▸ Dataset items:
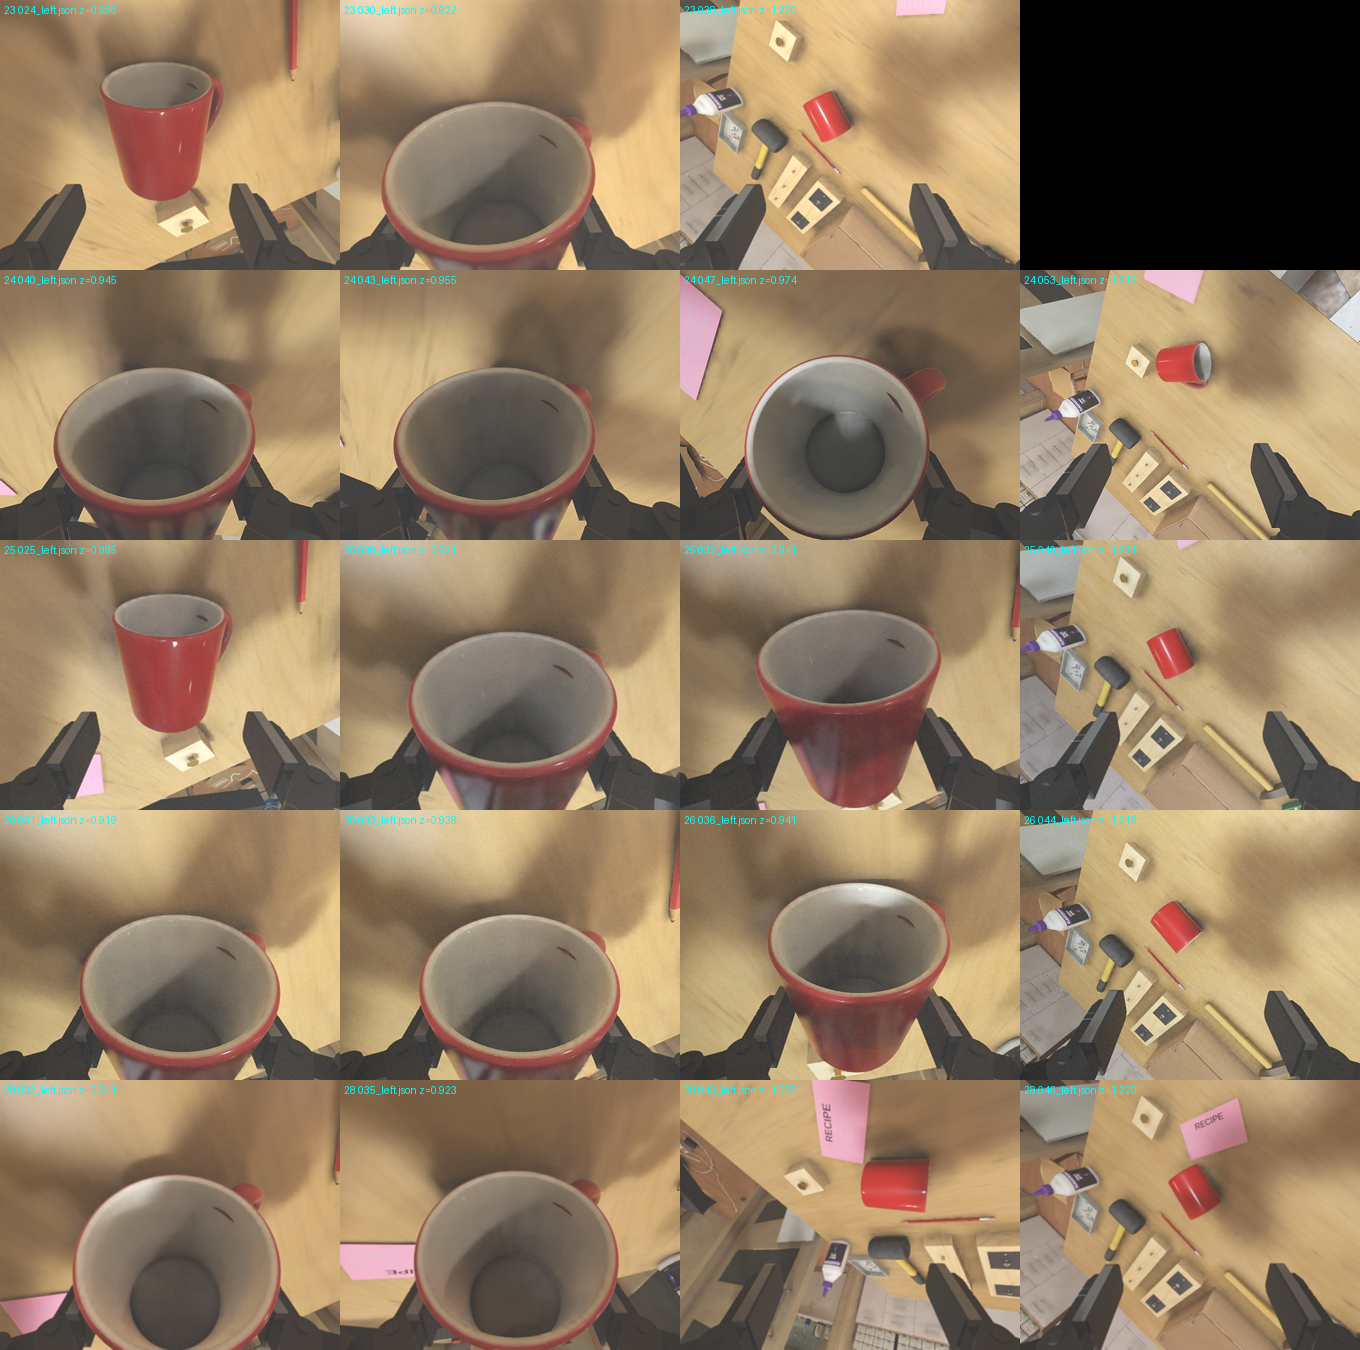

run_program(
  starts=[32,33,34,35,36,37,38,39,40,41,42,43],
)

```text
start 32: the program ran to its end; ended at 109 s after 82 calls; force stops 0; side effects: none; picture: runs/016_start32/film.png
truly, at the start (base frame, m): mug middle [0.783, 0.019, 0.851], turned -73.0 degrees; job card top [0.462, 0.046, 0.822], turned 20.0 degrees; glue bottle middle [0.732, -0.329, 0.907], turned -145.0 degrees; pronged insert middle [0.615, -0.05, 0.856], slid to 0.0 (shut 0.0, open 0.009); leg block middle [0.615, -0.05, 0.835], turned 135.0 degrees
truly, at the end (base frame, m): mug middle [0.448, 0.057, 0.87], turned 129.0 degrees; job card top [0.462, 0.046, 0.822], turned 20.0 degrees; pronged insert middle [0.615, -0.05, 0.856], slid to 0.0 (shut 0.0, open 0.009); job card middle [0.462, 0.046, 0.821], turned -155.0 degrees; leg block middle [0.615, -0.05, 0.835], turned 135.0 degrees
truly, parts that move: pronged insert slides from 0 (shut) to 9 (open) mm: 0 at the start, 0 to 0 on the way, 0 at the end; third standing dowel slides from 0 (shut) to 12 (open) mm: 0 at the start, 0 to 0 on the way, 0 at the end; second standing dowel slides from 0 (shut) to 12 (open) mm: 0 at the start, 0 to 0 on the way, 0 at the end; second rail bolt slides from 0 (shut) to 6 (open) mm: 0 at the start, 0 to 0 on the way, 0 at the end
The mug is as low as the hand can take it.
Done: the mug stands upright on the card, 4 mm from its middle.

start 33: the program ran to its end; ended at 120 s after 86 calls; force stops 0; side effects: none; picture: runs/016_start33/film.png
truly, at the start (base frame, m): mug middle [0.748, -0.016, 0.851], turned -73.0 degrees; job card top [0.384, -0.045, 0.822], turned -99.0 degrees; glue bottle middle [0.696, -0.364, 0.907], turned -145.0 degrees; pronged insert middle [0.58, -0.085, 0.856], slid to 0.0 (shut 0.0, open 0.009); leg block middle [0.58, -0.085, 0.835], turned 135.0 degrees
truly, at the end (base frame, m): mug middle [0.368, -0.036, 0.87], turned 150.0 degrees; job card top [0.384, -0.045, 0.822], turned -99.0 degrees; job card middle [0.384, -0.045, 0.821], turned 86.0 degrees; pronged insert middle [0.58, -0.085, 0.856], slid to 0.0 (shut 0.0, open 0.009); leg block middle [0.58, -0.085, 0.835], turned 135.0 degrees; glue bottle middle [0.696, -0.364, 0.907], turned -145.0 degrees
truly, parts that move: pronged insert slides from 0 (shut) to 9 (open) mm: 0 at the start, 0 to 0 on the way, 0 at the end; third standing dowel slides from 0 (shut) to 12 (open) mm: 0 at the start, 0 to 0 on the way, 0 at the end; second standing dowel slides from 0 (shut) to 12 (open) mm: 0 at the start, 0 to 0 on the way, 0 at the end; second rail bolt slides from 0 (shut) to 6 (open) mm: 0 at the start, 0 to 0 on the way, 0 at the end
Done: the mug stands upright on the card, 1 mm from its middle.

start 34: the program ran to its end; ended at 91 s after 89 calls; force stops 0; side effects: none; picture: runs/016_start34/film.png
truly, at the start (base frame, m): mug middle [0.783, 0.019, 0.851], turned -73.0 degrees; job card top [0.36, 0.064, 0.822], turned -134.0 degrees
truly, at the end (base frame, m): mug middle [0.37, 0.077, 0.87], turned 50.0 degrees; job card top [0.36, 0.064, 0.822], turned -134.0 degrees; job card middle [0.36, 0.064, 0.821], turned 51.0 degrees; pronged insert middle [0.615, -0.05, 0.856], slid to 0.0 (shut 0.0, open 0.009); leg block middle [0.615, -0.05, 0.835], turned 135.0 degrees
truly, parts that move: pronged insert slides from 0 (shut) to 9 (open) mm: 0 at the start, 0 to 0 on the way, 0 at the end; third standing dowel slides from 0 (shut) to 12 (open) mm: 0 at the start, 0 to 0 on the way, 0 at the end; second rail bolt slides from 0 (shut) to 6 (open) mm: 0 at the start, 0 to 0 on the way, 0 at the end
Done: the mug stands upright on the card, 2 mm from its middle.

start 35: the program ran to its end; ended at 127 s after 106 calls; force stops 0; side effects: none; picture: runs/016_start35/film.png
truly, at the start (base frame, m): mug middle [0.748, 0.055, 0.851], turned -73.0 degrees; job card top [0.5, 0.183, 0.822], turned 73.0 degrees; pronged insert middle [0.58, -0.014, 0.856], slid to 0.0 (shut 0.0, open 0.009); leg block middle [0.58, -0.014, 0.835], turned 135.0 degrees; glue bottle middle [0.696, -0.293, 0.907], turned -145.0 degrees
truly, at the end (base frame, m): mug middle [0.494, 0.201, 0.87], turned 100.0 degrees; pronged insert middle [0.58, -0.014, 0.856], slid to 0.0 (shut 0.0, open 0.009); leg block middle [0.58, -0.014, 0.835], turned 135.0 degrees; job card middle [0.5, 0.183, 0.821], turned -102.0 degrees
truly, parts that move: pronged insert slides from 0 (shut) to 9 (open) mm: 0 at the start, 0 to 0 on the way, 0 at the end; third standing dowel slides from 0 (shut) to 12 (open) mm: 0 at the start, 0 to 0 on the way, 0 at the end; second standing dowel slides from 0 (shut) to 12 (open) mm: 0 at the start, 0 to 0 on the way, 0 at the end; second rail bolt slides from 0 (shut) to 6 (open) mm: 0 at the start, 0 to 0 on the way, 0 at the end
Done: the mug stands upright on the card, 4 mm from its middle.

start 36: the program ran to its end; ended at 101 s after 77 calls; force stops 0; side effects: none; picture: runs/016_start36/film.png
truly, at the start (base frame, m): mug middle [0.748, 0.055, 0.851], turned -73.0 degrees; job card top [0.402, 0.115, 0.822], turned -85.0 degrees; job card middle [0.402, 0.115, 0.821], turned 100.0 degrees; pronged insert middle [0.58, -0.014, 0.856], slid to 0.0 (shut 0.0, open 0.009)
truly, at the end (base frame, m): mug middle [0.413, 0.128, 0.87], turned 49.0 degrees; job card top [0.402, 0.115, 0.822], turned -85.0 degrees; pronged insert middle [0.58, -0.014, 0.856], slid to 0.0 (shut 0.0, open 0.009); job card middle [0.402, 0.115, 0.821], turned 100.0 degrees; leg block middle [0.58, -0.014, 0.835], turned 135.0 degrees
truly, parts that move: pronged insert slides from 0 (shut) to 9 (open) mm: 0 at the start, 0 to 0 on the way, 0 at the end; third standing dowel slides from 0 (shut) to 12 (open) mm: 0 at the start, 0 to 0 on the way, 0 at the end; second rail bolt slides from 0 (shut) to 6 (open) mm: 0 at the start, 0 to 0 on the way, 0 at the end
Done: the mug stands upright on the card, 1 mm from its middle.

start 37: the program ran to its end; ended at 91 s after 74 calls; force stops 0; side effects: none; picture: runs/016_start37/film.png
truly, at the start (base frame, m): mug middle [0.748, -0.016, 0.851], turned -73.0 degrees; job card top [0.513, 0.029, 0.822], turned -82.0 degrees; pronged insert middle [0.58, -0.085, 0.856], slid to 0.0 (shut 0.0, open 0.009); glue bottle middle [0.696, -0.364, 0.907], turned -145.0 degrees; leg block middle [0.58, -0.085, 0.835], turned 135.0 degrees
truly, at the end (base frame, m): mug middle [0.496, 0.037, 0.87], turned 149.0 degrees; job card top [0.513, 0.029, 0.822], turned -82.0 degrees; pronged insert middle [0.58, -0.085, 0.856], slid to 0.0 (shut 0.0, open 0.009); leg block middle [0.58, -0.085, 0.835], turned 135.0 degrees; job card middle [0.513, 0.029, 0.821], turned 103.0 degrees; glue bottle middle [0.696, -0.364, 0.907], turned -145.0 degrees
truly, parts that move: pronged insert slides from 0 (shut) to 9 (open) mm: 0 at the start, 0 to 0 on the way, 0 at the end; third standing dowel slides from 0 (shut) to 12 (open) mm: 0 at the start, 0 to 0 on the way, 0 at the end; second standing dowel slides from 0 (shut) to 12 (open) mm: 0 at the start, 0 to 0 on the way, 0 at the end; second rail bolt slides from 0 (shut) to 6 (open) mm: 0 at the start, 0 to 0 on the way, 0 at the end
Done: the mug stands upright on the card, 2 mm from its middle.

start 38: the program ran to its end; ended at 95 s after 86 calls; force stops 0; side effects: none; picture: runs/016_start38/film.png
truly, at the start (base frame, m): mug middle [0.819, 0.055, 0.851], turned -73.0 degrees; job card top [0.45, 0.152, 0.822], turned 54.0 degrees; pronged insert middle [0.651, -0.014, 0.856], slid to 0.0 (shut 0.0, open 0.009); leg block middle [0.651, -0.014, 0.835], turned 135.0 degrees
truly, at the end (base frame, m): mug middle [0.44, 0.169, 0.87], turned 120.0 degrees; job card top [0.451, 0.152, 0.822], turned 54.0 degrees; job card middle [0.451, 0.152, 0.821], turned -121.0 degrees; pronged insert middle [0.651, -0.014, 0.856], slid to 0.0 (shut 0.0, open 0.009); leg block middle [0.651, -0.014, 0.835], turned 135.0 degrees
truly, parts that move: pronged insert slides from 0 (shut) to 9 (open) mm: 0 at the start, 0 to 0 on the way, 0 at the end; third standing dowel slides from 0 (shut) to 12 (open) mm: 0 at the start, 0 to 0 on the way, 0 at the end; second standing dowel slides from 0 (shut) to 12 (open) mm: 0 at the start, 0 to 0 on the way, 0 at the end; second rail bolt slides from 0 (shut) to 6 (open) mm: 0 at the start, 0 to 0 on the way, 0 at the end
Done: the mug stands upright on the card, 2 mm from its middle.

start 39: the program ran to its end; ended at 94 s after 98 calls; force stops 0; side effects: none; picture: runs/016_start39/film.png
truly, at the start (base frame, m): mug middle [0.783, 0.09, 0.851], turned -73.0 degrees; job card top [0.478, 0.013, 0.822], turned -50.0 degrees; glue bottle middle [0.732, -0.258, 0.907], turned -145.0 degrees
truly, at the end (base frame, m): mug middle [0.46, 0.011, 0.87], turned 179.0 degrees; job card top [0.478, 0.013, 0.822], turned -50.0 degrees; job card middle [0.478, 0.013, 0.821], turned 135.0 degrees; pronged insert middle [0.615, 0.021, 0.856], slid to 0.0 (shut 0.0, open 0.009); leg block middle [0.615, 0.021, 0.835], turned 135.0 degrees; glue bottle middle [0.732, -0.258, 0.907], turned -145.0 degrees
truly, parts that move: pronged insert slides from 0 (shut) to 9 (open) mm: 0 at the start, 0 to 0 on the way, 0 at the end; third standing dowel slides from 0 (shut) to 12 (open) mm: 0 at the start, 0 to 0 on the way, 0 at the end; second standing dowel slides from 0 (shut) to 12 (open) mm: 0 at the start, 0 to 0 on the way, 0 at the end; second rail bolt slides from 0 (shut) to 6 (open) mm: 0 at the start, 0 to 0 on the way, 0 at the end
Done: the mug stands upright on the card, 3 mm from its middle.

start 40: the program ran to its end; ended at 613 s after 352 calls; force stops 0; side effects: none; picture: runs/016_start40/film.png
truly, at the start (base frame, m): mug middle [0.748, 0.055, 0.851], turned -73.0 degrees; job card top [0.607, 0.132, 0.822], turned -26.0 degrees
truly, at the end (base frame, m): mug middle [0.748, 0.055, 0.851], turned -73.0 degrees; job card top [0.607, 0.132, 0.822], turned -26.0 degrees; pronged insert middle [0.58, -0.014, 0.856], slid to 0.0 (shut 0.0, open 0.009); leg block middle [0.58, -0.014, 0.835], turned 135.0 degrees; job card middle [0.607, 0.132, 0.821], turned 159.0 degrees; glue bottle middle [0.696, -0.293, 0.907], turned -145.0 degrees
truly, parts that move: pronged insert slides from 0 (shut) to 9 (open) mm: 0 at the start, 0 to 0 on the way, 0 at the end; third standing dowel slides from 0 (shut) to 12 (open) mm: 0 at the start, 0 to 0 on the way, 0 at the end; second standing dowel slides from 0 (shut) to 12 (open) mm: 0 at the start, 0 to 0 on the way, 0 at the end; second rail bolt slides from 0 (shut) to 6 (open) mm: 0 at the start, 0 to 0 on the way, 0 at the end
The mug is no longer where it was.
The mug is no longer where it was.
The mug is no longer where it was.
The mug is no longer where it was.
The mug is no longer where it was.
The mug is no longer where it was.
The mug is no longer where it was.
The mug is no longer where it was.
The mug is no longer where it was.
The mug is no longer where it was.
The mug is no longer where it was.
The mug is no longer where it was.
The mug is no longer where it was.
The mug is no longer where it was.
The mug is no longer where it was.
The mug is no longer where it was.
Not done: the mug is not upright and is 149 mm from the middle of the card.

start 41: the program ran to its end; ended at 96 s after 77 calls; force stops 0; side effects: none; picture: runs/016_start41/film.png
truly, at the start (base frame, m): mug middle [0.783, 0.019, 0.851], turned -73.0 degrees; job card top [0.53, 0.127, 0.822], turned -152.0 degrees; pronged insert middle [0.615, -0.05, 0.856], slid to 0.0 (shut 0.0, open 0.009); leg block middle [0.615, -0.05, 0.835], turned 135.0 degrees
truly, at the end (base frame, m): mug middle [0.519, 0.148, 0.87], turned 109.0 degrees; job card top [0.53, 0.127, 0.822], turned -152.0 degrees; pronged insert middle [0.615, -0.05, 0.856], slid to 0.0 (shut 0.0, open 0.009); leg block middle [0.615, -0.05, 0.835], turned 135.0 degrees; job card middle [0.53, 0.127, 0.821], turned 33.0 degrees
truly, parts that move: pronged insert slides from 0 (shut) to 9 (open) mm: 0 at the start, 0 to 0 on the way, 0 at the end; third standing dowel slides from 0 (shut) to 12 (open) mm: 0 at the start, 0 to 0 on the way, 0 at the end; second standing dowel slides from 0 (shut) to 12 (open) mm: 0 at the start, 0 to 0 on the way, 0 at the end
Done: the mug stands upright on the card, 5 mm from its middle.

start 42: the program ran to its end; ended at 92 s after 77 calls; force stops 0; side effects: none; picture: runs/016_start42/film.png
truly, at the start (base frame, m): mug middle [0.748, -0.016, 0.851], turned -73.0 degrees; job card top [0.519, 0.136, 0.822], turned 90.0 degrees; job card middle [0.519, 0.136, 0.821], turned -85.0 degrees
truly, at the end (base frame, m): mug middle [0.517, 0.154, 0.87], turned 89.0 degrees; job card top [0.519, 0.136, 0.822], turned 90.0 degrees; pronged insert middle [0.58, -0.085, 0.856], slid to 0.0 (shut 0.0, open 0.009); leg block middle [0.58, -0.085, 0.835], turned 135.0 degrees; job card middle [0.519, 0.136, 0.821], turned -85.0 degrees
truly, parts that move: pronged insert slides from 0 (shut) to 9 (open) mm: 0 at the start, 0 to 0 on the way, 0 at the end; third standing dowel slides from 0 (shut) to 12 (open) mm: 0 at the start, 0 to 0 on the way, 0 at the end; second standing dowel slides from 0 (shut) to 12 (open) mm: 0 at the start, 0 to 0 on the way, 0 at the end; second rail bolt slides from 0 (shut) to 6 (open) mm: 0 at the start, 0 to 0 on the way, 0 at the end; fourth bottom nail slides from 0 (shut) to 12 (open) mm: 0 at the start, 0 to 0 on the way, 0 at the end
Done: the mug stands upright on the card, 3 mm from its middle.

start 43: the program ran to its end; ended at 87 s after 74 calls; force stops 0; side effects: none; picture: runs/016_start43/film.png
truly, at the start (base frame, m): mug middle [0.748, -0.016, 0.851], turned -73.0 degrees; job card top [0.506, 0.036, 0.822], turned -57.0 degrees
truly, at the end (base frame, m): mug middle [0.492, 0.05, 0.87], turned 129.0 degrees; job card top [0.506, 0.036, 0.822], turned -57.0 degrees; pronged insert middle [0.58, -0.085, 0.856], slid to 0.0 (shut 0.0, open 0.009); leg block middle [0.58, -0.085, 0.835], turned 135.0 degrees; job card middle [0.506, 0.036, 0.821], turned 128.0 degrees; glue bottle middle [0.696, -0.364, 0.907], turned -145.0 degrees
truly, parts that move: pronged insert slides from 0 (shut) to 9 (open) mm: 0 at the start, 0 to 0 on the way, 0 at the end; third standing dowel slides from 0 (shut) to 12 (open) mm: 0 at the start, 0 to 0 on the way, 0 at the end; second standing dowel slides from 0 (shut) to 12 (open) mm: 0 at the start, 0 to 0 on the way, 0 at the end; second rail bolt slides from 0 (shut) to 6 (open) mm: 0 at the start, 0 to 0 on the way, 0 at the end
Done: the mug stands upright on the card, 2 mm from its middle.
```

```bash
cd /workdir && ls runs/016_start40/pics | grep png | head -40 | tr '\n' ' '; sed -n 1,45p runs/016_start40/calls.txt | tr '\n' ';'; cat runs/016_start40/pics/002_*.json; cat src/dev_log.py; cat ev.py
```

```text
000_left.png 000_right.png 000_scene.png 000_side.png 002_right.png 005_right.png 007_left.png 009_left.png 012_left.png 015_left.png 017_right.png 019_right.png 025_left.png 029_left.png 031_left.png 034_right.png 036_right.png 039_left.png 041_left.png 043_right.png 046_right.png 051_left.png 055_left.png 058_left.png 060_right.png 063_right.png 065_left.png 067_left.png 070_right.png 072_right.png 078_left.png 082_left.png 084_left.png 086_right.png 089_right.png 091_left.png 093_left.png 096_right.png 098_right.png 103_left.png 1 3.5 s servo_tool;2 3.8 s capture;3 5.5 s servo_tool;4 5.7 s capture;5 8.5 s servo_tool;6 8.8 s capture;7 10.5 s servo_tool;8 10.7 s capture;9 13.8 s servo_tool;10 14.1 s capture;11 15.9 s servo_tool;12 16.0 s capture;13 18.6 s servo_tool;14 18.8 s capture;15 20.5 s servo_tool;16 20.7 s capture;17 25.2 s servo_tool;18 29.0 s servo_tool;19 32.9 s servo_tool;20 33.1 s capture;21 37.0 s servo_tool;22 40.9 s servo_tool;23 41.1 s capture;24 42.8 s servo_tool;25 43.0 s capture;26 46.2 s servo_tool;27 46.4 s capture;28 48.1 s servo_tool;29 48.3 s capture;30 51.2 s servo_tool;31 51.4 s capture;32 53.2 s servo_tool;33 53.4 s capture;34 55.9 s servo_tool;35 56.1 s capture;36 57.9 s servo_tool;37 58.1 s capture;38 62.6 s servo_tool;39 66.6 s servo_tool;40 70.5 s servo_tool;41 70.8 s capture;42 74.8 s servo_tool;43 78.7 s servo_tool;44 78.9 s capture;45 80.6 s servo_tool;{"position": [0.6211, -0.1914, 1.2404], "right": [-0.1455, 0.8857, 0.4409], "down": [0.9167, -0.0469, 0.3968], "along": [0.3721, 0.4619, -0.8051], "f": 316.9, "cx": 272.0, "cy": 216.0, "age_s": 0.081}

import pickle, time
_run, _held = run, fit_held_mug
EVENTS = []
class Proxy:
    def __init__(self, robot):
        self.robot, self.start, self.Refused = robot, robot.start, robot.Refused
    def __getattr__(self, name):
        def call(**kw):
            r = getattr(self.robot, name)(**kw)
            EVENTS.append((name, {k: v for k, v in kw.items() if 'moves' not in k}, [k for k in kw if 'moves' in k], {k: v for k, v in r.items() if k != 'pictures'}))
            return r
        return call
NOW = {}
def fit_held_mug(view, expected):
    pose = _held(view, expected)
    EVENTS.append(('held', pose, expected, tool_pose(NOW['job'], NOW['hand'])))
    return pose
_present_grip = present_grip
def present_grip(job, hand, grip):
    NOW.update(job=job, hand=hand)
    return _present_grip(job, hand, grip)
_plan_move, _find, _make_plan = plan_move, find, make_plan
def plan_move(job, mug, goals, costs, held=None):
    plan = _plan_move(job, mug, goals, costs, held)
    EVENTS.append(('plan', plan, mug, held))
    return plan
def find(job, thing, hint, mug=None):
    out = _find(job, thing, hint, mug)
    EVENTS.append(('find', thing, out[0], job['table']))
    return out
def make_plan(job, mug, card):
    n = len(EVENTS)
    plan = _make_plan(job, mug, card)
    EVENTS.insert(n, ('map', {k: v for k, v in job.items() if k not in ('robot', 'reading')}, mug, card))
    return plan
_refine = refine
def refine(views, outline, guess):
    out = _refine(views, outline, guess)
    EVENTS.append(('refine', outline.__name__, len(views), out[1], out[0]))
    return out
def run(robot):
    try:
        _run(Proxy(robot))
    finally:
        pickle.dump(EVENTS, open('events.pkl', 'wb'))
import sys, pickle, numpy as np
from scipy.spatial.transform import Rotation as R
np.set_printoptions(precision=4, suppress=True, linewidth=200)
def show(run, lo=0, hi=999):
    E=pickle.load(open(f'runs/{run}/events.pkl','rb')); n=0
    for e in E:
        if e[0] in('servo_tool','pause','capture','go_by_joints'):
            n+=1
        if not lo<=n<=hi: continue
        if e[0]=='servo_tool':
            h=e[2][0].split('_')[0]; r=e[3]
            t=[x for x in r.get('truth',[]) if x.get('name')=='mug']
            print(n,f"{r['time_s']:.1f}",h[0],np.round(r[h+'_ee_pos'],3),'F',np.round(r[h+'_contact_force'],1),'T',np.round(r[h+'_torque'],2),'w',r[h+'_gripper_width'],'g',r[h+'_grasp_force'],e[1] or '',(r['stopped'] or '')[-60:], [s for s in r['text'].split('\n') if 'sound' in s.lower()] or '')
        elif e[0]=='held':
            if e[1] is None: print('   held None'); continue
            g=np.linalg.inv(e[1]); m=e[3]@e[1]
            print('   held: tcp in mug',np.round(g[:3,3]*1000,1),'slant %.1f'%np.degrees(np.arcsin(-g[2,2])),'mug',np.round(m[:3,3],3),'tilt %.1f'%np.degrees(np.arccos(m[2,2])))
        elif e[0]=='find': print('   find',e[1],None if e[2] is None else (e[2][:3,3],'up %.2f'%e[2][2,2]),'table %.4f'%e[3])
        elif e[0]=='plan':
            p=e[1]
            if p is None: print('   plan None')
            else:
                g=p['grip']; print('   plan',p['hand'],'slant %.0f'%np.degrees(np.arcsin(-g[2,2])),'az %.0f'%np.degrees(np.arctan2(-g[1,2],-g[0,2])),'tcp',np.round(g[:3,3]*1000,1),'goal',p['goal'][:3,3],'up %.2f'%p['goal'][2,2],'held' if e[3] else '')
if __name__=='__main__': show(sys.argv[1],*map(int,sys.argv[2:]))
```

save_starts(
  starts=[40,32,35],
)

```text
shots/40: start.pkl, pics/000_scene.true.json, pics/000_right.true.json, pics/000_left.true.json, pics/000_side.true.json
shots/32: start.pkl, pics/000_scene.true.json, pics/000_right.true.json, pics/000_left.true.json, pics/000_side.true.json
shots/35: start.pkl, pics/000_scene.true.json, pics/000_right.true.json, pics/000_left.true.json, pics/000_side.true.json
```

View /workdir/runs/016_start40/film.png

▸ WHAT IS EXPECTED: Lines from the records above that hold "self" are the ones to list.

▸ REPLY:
    def __init__(self, robot):
        self.robot, self.start, self.Refused = robot, robot.start, robot.Refused
    def __getattr__(self, name):
            r = getattr(self.robot, name)(**kw)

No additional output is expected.